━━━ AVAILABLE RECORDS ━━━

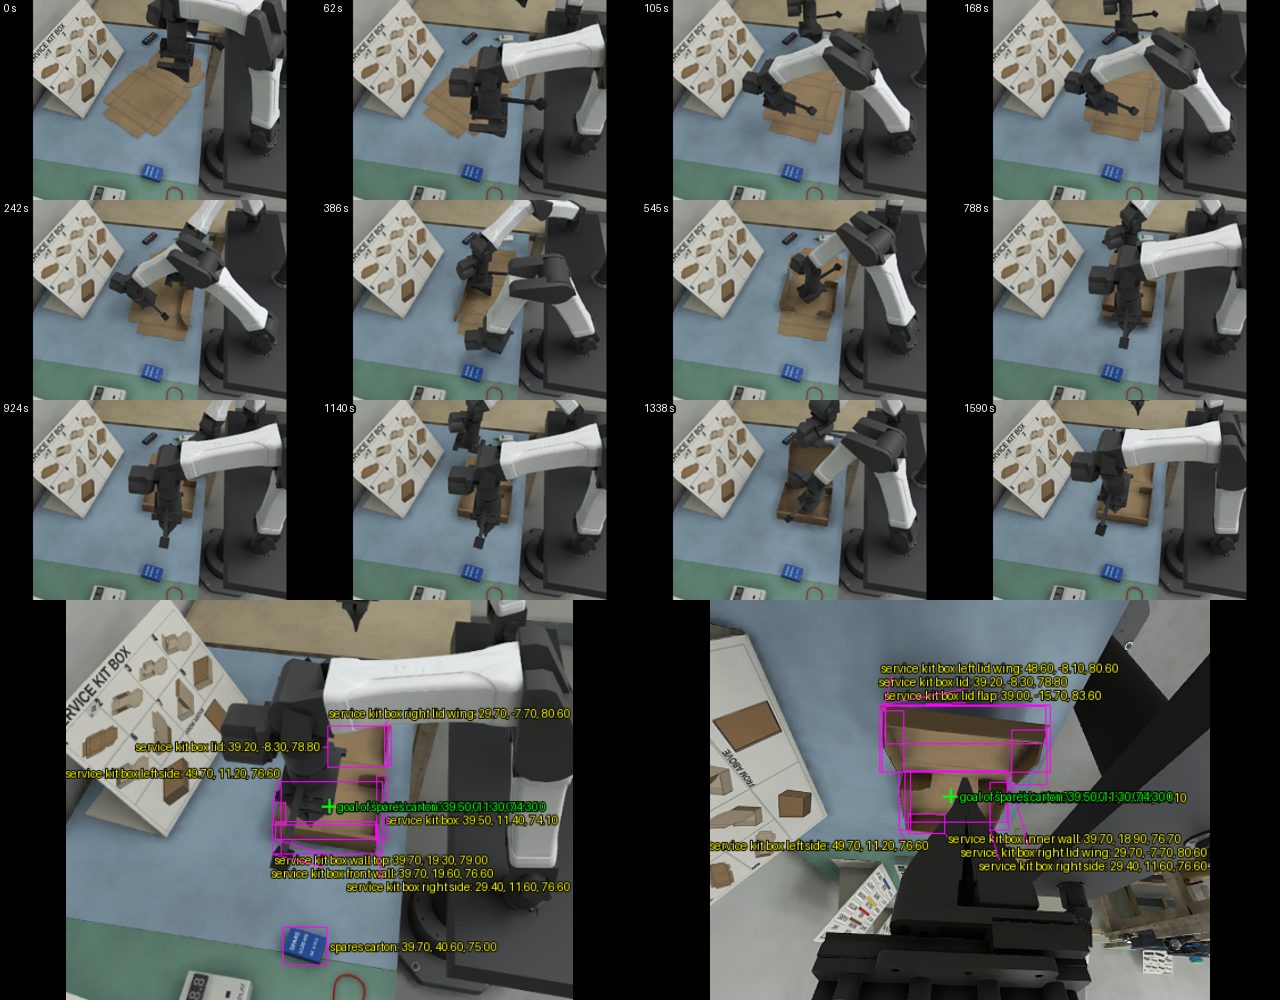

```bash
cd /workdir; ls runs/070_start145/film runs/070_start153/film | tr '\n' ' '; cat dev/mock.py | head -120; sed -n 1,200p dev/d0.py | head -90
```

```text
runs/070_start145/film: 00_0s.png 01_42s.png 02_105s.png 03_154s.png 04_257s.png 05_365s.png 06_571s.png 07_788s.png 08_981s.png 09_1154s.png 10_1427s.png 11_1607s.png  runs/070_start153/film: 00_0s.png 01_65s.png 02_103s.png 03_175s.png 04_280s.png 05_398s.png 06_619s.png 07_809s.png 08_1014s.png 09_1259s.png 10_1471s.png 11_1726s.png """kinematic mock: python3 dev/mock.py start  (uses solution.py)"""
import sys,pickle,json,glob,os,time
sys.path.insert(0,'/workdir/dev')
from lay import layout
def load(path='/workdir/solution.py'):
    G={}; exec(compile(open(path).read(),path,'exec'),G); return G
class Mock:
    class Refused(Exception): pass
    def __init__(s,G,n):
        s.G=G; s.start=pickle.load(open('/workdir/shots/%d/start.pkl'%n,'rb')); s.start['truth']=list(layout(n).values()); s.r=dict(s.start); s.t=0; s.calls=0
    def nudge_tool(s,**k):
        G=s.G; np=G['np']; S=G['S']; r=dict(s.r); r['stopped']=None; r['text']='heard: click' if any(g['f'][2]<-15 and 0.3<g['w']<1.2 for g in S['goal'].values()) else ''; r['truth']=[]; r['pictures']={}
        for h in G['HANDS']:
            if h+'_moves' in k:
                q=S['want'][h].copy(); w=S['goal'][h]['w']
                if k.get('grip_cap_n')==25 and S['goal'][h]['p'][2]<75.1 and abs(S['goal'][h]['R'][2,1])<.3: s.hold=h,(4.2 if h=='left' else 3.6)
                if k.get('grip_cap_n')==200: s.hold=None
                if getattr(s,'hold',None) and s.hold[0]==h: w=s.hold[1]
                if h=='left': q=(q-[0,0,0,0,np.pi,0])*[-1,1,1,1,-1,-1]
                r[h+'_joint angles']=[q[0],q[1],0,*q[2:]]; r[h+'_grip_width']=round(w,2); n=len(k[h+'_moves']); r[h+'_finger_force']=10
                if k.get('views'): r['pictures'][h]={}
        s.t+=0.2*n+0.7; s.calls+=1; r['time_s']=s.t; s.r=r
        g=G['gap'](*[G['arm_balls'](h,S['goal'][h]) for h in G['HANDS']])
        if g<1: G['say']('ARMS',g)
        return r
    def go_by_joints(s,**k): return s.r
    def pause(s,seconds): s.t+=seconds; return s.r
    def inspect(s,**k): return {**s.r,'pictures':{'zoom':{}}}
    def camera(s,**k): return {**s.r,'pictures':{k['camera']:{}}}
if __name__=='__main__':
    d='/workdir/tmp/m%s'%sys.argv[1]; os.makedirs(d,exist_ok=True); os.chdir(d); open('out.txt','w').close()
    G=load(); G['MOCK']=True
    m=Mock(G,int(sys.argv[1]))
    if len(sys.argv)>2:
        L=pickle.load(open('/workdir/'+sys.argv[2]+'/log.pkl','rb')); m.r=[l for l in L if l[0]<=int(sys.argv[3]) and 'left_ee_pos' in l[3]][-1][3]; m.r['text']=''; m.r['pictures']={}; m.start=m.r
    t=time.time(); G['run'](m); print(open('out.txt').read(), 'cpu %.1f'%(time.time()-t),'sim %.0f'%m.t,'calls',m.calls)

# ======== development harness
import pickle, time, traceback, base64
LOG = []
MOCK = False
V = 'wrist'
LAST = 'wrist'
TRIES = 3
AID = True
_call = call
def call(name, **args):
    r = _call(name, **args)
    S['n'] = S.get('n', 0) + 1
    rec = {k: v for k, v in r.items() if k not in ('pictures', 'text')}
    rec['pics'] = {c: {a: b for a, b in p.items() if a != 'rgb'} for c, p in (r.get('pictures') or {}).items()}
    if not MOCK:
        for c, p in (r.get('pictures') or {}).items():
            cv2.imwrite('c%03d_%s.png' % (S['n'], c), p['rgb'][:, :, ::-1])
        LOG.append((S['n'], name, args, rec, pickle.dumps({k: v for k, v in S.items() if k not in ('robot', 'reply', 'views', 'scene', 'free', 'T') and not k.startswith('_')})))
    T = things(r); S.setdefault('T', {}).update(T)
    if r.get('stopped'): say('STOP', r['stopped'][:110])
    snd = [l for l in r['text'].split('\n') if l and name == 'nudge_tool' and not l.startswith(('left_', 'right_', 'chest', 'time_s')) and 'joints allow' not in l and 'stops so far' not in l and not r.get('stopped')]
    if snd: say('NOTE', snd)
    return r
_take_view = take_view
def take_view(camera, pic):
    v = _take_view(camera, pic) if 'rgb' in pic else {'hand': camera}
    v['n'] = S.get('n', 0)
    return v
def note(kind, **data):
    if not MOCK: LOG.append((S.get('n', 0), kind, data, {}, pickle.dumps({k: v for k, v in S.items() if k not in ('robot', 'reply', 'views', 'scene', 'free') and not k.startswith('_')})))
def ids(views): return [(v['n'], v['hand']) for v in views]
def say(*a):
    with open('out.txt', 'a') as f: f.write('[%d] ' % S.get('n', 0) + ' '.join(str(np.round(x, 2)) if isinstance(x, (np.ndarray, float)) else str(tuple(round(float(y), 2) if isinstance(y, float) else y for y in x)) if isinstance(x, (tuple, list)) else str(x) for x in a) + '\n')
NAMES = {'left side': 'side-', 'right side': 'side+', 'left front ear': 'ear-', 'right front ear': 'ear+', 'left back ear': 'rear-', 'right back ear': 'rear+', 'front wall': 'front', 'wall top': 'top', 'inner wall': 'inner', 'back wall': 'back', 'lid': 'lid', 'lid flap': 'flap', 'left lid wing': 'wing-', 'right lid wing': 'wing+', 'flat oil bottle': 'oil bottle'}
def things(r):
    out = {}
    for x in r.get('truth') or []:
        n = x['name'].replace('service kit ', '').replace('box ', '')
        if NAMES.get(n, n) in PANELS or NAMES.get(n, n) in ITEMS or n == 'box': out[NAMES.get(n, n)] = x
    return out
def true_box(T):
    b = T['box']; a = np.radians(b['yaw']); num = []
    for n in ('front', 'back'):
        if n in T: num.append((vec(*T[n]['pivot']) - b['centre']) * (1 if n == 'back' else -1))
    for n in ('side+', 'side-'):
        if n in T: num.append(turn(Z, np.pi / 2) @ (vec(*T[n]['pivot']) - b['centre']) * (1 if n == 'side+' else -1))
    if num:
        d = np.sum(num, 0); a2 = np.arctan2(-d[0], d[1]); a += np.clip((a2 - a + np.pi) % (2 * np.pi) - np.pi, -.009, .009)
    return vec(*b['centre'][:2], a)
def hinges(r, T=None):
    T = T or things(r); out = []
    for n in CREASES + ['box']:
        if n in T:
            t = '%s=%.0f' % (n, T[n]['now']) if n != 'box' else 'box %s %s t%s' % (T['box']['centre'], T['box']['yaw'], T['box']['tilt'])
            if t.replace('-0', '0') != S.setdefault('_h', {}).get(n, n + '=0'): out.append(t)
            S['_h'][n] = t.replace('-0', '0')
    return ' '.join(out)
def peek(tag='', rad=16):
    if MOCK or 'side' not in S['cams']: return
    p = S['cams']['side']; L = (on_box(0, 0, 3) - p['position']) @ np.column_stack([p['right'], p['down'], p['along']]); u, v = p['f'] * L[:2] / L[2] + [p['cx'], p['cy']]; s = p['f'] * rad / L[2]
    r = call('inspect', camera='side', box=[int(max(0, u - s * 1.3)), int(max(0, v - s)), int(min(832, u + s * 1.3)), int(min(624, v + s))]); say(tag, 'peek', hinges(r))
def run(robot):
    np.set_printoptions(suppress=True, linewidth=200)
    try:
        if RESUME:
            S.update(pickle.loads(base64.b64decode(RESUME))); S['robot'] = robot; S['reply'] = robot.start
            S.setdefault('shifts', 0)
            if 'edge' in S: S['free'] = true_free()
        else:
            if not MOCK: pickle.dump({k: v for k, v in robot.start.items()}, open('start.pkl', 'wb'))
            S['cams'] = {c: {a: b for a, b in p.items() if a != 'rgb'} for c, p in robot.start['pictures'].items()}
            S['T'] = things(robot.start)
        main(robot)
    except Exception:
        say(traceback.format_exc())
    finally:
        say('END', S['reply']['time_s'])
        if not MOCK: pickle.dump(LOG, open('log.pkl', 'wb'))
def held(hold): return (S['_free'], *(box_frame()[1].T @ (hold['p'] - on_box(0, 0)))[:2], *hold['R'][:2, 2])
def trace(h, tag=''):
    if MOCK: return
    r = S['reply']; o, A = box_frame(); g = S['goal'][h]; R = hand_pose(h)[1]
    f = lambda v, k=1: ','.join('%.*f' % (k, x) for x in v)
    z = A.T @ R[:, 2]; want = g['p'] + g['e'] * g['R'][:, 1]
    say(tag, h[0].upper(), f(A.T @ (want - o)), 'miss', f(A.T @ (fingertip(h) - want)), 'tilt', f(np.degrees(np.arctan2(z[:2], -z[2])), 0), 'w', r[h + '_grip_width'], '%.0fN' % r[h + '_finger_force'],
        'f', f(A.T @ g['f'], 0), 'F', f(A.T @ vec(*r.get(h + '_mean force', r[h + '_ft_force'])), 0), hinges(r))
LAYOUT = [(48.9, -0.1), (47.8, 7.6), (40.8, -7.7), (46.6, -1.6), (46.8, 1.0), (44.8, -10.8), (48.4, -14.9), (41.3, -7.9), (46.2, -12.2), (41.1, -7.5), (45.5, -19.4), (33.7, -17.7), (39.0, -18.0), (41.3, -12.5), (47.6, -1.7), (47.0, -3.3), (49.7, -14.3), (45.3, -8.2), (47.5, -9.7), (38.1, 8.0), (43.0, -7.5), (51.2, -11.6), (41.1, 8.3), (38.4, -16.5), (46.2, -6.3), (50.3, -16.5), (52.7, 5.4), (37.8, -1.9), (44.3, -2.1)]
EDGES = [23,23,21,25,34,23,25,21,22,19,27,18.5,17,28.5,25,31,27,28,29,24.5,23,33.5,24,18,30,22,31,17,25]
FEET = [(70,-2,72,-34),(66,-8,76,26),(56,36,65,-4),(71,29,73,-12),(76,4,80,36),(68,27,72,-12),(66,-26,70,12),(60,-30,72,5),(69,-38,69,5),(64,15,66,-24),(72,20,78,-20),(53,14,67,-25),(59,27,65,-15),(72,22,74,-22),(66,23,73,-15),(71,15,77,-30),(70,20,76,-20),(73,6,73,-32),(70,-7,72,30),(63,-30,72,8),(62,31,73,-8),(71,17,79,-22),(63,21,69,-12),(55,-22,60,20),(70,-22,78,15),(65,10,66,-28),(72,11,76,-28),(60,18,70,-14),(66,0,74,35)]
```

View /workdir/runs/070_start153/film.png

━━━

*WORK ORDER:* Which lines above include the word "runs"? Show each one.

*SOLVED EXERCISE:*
cd /workdir; ls runs/070_start145/film runs/070_start153/film | tr '\n' ' '; cat dev/mock.py | head -120; sed -n 1,200p dev/d0.py | head -90
runs/070_start145/film: 00_0s.png 01_42s.png 02_105s.png 03_154s.png 04_257s.png 05_365s.png 06_571s.png 07_788s.png 08_981s.png 09_1154s.png 10_1427s.png 11_1607s.png  runs/070_start153/film: 00_0s.png 01_65s.png 02_103s.png 03_175s.png 04_280s.png 05_398s.png 06_619s.png 07_809s.png 08_1014s.png 09_1259s.png 10_1471s.png 11_1726s.png """kinematic mock: python3 dev/mock.py start  (uses solution.py)"""
View /workdir/runs/070_start153/film.png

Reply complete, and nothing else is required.